Breaking News on Tirzepatide – the Most Buzzworthy Drug in Development
By Eliza Skoler, Matthew Garza, Ursula Biba, and Rhea Teng
Drug company Lilly released results showing that the new combination therapy may be extremely effective for people with type 2 diabetes: across three clinical trials, tirzepatide reduced A1C by an average of 2.5 percentage points and led to a weight loss of 24-28 pounds.
Editor’s note: this article was first published with results from SURPASS-3 and SURPASS-5 on February 17, 2021, and updated to include results from SURPASS-2.
New results from a clinical trial on tirzepatide were published just this week, showing similar findings to those released in February. Together, the results from all three clinical trials show that the new type 2 diabetes drug can lead to significant weight loss, A1C reduction, and less hypoglycemia compared to insulin and GLP-1 agonist medication among people with type 2 diabetes. Tirzepatide combines the activity of two types of drugs into a once-weekly medication. This new glucose-lowering combination therapy is called a “dual GIP and GLP-1 receptor agonist” and is currently in development to help people manage type 2 diabetes.
The two previous trials, referred to as SURPASS-3 and SURPASS-5, included almost 2,000 participants with type 2 diabetes who took different doses of tirzepatide, insulin, or placebo medication. The latest results come from SURPASS-2, which included an additional 1,879 participants with type 2 diabetes who took weekly doses of tirzepatide or semaglutide (a GLP-1 agonist).
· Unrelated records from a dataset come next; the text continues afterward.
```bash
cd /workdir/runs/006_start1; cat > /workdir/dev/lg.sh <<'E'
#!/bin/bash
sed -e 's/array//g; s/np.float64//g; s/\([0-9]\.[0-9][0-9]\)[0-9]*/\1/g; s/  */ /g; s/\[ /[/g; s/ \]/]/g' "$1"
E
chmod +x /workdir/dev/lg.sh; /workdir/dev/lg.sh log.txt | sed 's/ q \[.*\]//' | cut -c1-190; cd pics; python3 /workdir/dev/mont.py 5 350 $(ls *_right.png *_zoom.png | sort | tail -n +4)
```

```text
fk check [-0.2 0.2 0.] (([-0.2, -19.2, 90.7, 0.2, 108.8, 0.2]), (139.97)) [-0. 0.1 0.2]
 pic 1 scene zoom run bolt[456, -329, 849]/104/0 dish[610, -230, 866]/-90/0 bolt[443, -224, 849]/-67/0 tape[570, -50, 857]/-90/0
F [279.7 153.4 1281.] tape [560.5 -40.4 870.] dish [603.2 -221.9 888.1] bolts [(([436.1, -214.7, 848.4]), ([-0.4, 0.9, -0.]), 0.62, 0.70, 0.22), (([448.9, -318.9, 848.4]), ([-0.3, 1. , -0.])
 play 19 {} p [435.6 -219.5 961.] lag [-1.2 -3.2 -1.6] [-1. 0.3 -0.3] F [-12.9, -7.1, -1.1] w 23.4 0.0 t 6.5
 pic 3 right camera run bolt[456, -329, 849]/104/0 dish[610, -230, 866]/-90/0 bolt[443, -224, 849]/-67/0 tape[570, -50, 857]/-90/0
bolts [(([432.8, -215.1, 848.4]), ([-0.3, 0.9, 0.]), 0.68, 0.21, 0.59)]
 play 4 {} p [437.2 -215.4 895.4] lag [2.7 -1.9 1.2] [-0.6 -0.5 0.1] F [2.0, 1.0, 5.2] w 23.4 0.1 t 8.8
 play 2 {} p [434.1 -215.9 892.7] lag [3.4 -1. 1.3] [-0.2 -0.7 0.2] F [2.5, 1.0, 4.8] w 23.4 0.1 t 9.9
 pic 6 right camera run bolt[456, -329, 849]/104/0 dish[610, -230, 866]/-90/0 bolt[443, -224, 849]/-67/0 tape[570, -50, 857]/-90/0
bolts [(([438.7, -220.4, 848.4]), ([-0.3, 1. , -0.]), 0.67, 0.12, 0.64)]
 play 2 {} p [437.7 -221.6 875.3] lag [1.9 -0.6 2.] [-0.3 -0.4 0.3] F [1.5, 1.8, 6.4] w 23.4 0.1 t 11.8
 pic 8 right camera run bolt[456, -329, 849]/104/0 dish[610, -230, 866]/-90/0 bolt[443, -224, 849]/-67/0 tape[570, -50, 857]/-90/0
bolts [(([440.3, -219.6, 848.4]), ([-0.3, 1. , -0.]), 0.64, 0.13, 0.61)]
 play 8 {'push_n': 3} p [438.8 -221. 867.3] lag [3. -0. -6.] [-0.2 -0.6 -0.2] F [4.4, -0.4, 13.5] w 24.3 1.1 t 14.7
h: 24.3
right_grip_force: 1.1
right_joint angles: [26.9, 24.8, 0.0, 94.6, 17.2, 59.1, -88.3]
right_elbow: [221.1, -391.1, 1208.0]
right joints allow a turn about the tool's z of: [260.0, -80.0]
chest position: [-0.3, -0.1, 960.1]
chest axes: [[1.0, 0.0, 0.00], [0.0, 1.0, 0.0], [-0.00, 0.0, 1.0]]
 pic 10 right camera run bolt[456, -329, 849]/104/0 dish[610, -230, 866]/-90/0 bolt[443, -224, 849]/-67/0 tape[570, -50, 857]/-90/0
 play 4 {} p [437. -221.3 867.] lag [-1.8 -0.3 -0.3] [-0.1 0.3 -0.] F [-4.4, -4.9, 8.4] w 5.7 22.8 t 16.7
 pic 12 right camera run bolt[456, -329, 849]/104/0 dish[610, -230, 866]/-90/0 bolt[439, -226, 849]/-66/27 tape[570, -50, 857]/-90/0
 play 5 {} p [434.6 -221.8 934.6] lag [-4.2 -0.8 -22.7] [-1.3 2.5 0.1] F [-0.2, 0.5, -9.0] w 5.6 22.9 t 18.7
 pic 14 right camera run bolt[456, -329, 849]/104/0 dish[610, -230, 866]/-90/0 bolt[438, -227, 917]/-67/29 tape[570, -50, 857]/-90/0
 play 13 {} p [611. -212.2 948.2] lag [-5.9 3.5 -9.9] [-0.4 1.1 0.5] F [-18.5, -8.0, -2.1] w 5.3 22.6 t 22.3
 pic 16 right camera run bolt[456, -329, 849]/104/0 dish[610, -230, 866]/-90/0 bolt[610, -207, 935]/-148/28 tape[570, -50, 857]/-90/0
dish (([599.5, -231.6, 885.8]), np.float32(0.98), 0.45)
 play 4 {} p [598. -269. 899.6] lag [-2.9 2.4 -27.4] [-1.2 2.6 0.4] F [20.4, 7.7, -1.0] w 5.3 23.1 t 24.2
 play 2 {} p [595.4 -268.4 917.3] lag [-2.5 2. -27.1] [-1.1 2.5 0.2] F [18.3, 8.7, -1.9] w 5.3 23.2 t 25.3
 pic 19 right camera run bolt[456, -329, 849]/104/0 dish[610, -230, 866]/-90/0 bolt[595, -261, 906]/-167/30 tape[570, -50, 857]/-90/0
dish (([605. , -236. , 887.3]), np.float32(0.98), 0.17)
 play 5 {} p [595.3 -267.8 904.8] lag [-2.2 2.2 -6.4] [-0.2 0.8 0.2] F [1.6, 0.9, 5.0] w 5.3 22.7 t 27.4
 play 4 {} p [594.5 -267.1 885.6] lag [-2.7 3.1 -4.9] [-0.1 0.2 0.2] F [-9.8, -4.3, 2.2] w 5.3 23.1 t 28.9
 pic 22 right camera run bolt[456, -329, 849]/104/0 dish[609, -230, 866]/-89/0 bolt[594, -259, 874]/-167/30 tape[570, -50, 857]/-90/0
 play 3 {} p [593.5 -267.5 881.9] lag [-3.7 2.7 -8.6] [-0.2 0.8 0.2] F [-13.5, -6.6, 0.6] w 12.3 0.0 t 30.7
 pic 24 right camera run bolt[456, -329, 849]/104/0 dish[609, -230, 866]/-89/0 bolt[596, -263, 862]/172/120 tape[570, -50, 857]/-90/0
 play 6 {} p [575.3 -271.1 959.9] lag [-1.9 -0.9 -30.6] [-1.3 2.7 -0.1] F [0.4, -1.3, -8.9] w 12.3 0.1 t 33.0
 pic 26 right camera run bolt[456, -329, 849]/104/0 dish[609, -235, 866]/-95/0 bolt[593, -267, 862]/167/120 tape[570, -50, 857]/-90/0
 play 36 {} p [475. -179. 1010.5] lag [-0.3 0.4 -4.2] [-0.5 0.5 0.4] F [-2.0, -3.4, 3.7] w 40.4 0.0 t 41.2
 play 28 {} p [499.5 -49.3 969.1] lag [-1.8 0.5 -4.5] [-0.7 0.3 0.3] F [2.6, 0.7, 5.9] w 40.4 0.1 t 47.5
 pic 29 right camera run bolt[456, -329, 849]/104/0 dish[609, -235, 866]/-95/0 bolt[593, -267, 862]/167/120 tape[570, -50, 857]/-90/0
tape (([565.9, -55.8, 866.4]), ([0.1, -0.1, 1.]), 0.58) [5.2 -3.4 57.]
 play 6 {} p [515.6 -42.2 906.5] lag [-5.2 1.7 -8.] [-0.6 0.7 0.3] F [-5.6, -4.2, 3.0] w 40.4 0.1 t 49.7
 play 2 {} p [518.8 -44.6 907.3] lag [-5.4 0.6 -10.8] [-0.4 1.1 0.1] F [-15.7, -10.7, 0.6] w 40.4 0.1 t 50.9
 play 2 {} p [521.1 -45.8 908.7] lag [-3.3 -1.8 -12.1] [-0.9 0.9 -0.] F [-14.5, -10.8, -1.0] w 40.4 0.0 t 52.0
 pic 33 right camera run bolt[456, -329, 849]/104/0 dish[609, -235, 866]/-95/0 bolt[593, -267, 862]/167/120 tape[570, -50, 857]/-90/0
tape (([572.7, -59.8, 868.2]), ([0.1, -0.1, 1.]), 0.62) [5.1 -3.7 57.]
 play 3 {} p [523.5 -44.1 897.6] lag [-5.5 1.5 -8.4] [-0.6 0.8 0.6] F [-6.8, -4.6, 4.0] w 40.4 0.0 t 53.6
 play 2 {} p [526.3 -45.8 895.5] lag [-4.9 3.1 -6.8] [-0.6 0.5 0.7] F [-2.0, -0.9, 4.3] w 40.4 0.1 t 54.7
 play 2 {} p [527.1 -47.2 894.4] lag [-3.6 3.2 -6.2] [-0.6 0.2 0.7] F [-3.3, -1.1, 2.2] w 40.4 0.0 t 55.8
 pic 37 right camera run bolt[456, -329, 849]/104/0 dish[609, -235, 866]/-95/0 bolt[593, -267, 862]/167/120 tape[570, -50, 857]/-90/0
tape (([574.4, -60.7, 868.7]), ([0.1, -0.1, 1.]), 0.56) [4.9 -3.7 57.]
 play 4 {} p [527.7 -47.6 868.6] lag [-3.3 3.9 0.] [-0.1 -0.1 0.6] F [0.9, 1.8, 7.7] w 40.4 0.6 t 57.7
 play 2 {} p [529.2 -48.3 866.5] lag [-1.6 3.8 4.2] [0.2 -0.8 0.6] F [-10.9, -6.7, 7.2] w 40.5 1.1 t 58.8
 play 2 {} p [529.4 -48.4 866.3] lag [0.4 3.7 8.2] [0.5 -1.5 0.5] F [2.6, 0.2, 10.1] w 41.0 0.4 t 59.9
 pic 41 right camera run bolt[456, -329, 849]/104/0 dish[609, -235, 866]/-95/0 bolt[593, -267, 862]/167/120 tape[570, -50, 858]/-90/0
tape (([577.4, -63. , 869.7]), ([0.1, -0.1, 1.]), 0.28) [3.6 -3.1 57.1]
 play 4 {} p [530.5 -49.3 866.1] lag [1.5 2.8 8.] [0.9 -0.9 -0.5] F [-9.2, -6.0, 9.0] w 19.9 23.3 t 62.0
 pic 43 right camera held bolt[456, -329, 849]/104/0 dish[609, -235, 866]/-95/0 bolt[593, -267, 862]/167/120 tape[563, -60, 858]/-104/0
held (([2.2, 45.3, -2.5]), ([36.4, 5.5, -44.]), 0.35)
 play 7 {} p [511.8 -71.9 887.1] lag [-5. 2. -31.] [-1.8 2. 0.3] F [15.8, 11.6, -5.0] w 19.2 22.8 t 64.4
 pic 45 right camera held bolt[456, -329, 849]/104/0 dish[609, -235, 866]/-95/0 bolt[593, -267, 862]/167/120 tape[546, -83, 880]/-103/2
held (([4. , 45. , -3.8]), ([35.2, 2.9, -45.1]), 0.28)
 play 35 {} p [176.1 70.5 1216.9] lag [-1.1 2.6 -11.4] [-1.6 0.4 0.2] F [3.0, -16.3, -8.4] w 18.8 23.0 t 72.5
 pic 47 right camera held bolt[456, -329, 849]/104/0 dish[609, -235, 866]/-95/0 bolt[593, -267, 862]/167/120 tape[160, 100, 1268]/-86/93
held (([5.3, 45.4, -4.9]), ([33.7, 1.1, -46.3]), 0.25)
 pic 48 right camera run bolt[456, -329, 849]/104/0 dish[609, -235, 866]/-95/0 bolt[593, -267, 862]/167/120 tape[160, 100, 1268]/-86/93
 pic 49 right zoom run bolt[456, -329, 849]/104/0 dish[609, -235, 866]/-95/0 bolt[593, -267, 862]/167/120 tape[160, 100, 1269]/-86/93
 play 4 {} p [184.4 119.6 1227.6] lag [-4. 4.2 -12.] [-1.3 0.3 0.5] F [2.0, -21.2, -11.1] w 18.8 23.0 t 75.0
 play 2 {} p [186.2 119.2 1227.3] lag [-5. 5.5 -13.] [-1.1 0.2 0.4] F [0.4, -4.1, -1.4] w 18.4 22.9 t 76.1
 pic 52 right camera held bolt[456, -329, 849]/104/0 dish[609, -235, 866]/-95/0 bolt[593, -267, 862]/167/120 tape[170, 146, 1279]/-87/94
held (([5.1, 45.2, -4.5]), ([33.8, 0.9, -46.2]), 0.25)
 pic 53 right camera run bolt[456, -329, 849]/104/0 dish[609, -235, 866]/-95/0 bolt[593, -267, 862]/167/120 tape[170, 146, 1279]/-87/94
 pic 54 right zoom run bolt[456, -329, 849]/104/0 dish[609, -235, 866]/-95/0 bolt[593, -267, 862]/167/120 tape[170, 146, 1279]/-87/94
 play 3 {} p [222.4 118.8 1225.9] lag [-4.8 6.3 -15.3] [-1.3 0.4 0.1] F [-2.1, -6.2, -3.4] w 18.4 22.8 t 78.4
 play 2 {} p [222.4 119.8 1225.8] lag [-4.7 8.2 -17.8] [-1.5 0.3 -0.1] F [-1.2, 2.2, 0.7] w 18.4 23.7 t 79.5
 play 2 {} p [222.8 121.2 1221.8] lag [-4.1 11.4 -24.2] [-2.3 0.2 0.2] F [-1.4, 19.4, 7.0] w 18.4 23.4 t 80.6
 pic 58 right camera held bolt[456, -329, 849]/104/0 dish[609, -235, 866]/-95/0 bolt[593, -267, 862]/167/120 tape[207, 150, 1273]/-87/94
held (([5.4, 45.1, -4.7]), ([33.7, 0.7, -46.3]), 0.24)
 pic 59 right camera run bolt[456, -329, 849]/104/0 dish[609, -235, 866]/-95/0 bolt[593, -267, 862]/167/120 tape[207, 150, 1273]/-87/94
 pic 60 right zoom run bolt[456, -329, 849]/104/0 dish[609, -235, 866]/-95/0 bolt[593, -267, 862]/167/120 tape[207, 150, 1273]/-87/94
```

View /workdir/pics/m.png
The three trials investigated 5 mg, 10 mg, and 15 mg doses of tirzepatide over 40 or 52 weeks, and found that all doses led to impressive reductions in A1C and body weight.
Among participants taking 15 mg of tirzepatide:
A1C levels went down nearly 2.5 percentage points from a starting point above 8%.
Average weight loss was 25 pounds.
The change in A1C was particularly important. About half of all participants taking the 15 mg dose of tirzepatide across both trials achieved an A1C level below 5.7% – this is the level seen in individuals without diabetes. Among participants taking any dose of tirzepatide across the three trials, more than 80% achieved an A1C below 7%.
Here’s what the three clinical trials studied:
SURPASS-3 was a 52-week randomized, open-label trial, that compared the effects of tirzepatide to insulin degludec in adults with type 2 diabetes. At baseline, participants had an average duration of diabetes of eight years, an A1C of 8.17%, and weighed 207 lbs.
SURPASS-2 was a 40-week head-to-head clinical trial that compared tirzepatide to GLP-1 agonist semaglutide (in addition to metformin) in adults with type 2 diabetes. At baseline, participants had an average duration of diabetes of nine years, an A1C of 8.3%, and weighed 207 lbs.
SURPASS-5 was a 40-week, randomized, double-blind trial, that studied the effects of tirzepatide compared to a placebo in addition to insulin glargine (with or without metformin use) in adults with type 2 diabetes. At baseline, participants had an average duration of diabetes of 13 years, an A1C of 8.31%, weighed 209 lbs, and took 38 daily units of insulin.
Hypoglycemia (low blood sugar) can be a concerning side effect of new diabetes therapies. However, in SURPASS-3 the tirzepatide group experienced less than one hour a day of hypoglycemia; those on insulin degludec showed almost seven times more hypoglycemia each day. Additional side effects were primarily gastrointestinal; people taking tirzepatide did experience more nausea and diarrhea in both trials, at levels comparable to those of currently available GLP-1 drugs.
While these results are both exciting and promising, tirzepatide has not yet been approved for people with type 2 diabetes. We’ll continue to keep you updated as more results are released.